Oh well, as I said, this is an endless topic to drivel on about, so I'd better stop here. Let's get back to the topic that made this thread so enjoyable: architectural photography!

BTW, call me Norm if you hate pseudonames.

Kirk Gittings
16-Mar-2006, 19:39
Norm, just for the record I do not consider myself any kind of critic or aesthetic revolutionary. I gave up trying to chase the whims of leading egde art culture after I finished my undergraduate work in 1972. Since then I have simply concentrated on what I love and try to do that well. But freeing oneself from from that does give you a more distanced and objective look at it because you are no longer invested in it.

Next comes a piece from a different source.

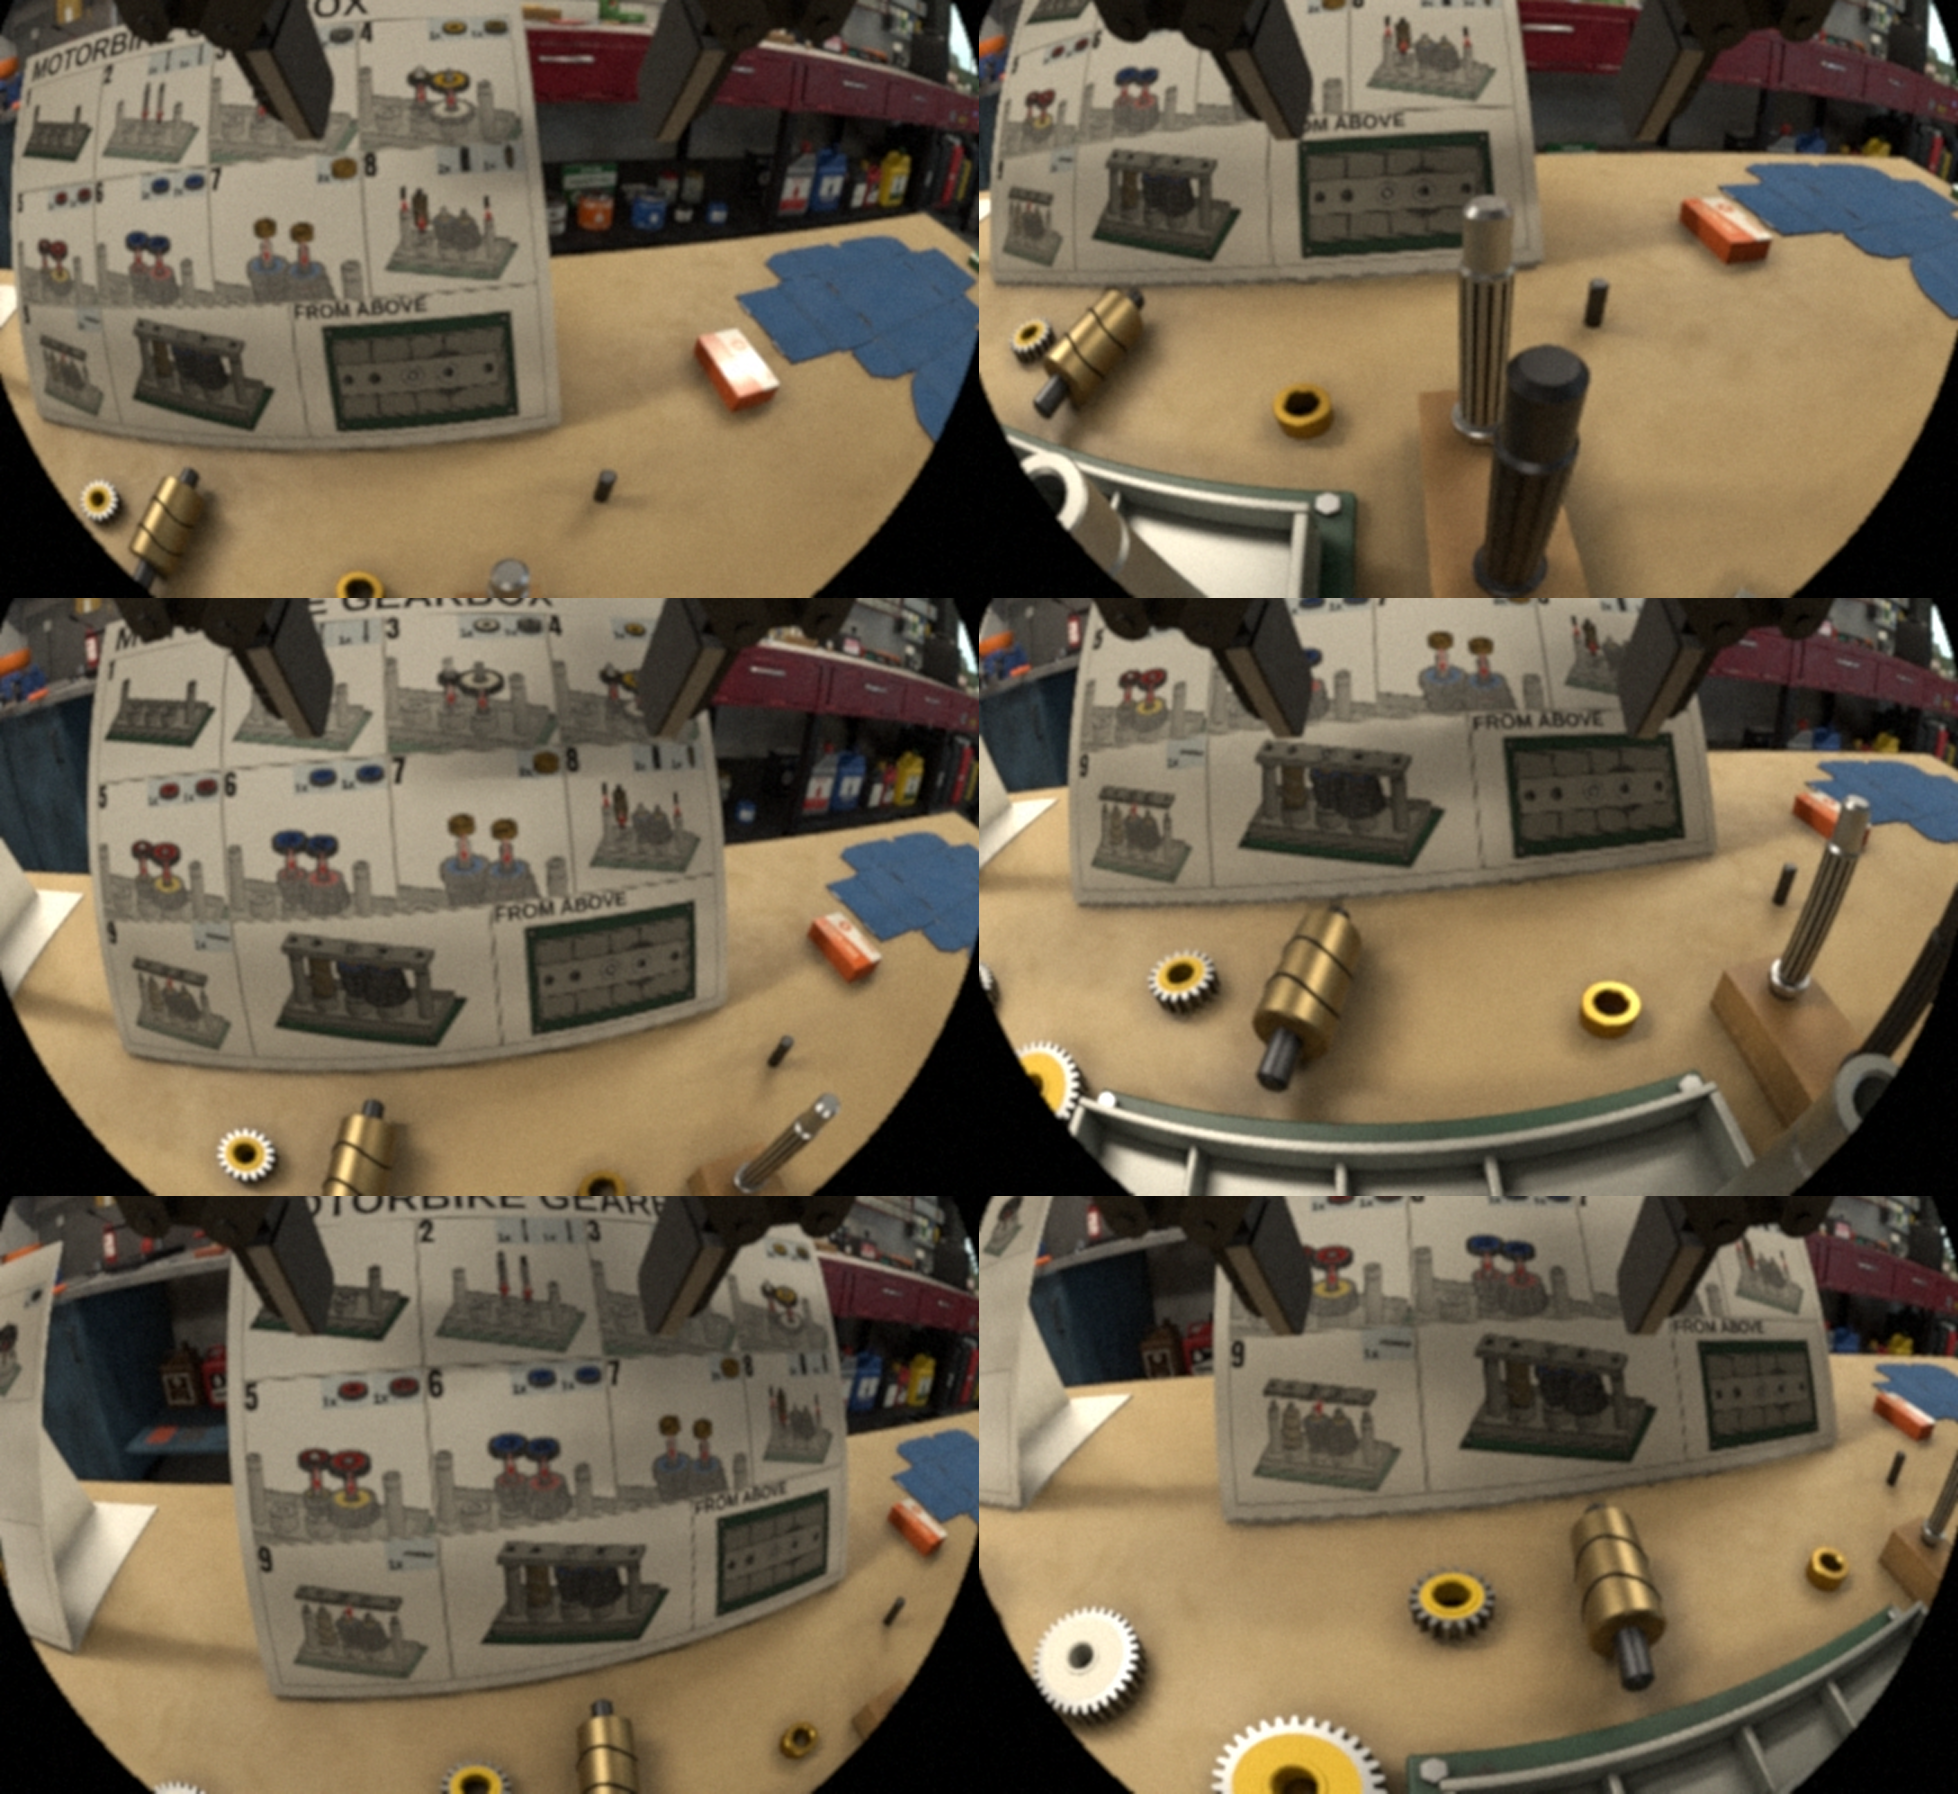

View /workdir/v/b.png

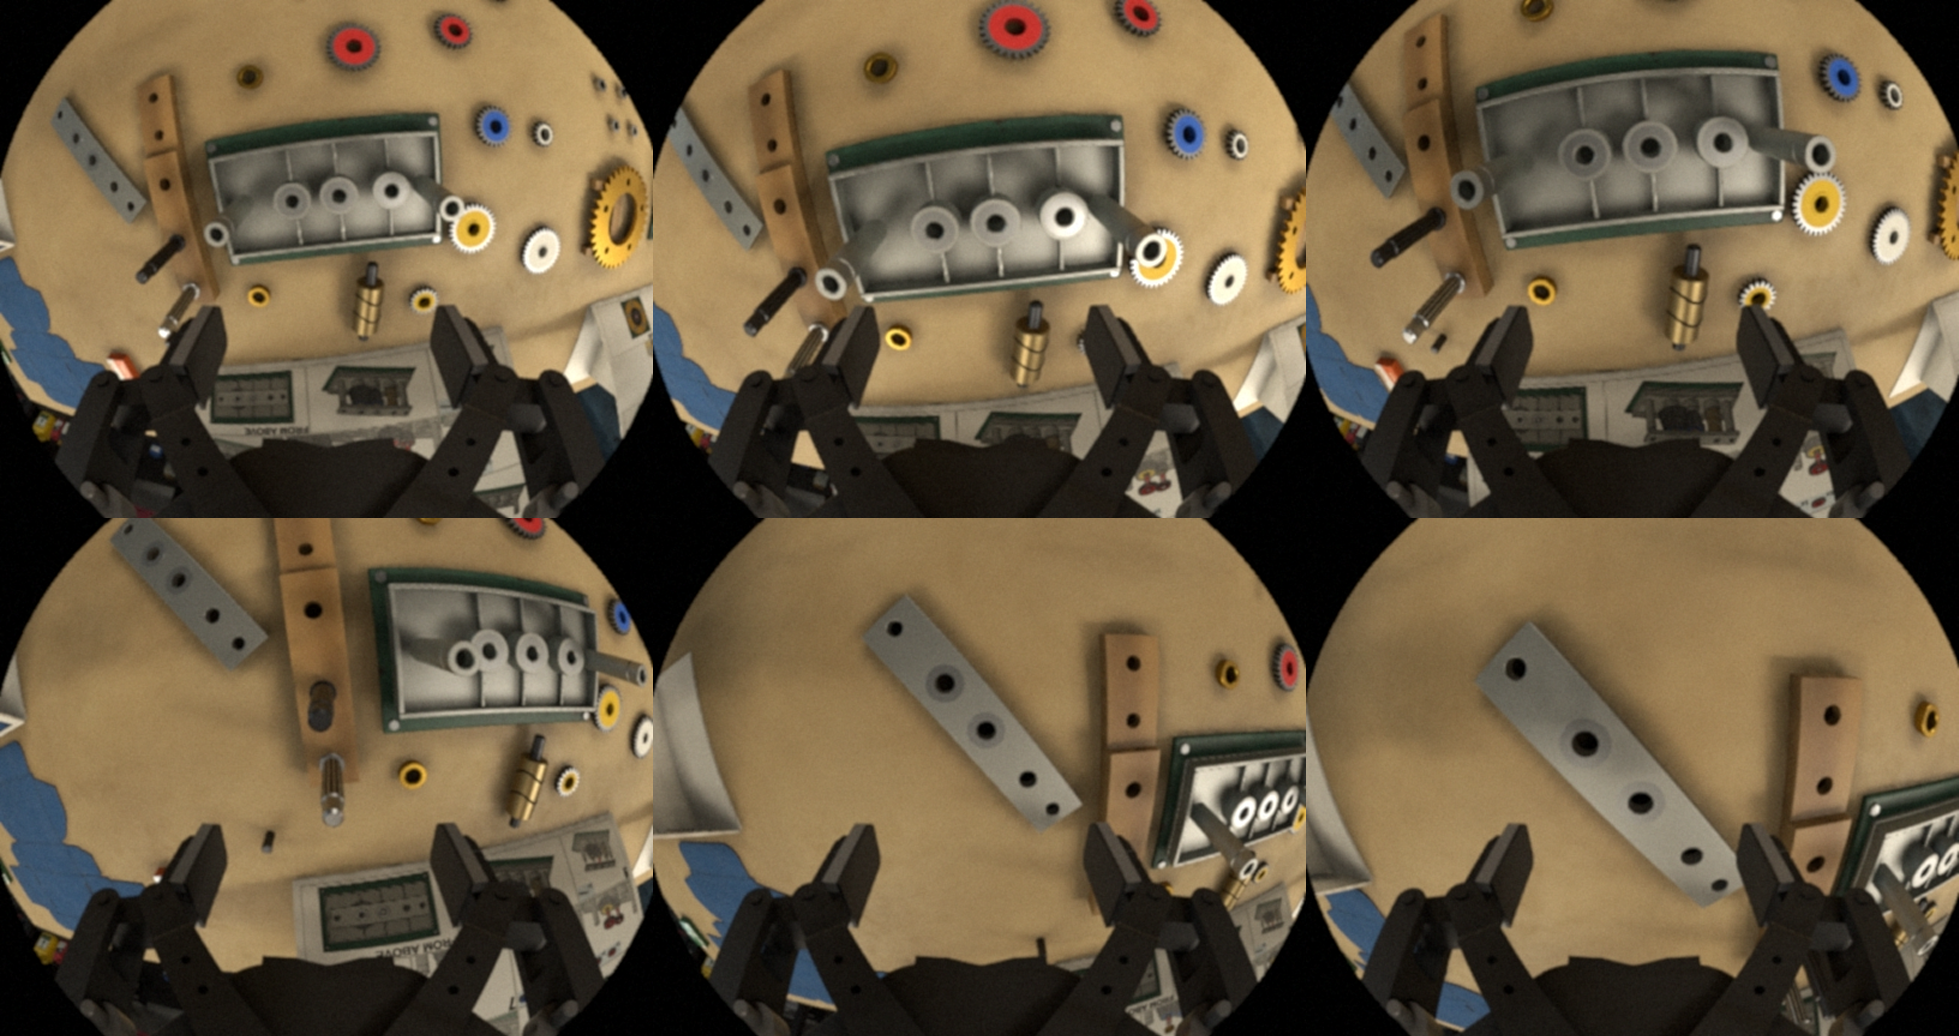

"Citret's work, who is of a much older generation" Jeez....he's only a year older than I am......

Walt Calahan
16-Mar-2006, 19:58
Kirk, at least you're articulate about your views, whether you see yourself as a "critic or aesthetic revolutionary" is immaterial. Thanks for letting us read what you think. Cheers!

Kirk Gittings
16-Mar-2006, 20:05
Thank you Walter. One of the advantages of having a foot in commercial work and a foot in academia is that you tend to learn how to express yourself about art in an uncomplicated way.

David R Munson
20-Mar-2006, 22:26
Don't know if it's quite what you're looking for, but when I got the new Lenswork, the architectural images immediately made me think of one of my favorite volumes of architectural photography by Cervin Robinson, specifically Cleveland, Ohio. Definitely not avant-garde, but he does strike me as having a different sort of style from most. Fantastic B&W images. It is out of print and it was fairly hard to get a copy when I got mine about four years ago, but if you're near a university with a good library, they may have one on hand that you could take a look at.